Vaccines stop us from contracting measles, mumps, and the flu, among other preventable diseases, but inexorable myths stand in the way of protecting everyone. Researchers from Dartmouth College dissected the dangers of arguing with an anti-vaccination stance, and found there’s a delicate way of breaking the truth to them. The study published in the journal Vaccine, found that by patiently presenting accurate information to anti-vaxxers, they received a much higher success rate than simply arguing.

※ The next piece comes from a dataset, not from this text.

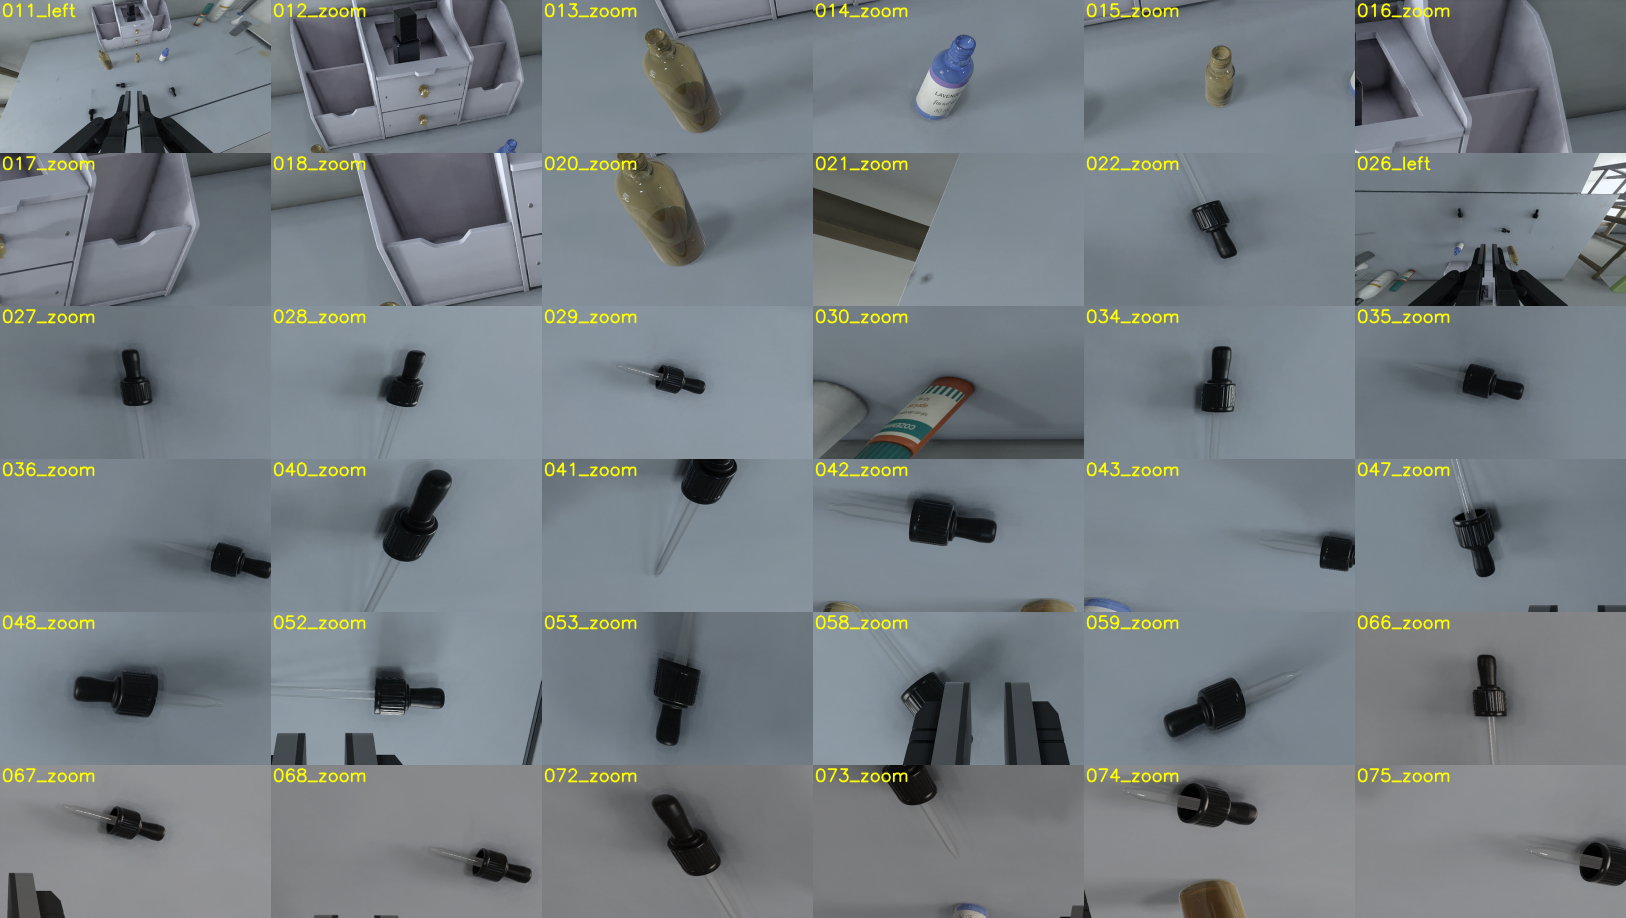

When researchers provided straight-forward, fact-filled material that concluded the flu vaccine does not give you the flu, those with "high levels of concern about side effects were less likely to report that they would be immunized after seeing this information," the authors wrote. Success is in the hard-to-argue facts supplied by research-intensive studies, and if you don’t believe them then it’s a bigger issue on mistrust in authority than it is in scientific evidence.

"These results suggest that correcting vaccine myths may not be an effective approach to promoting vaccination," the authors wrote. "If misperceptions are the expression of a more generalized antipathy toward vaccines, then addressing these myths piecemeal is unlikely to be effective. A more comprehensive strategy is likely to be required."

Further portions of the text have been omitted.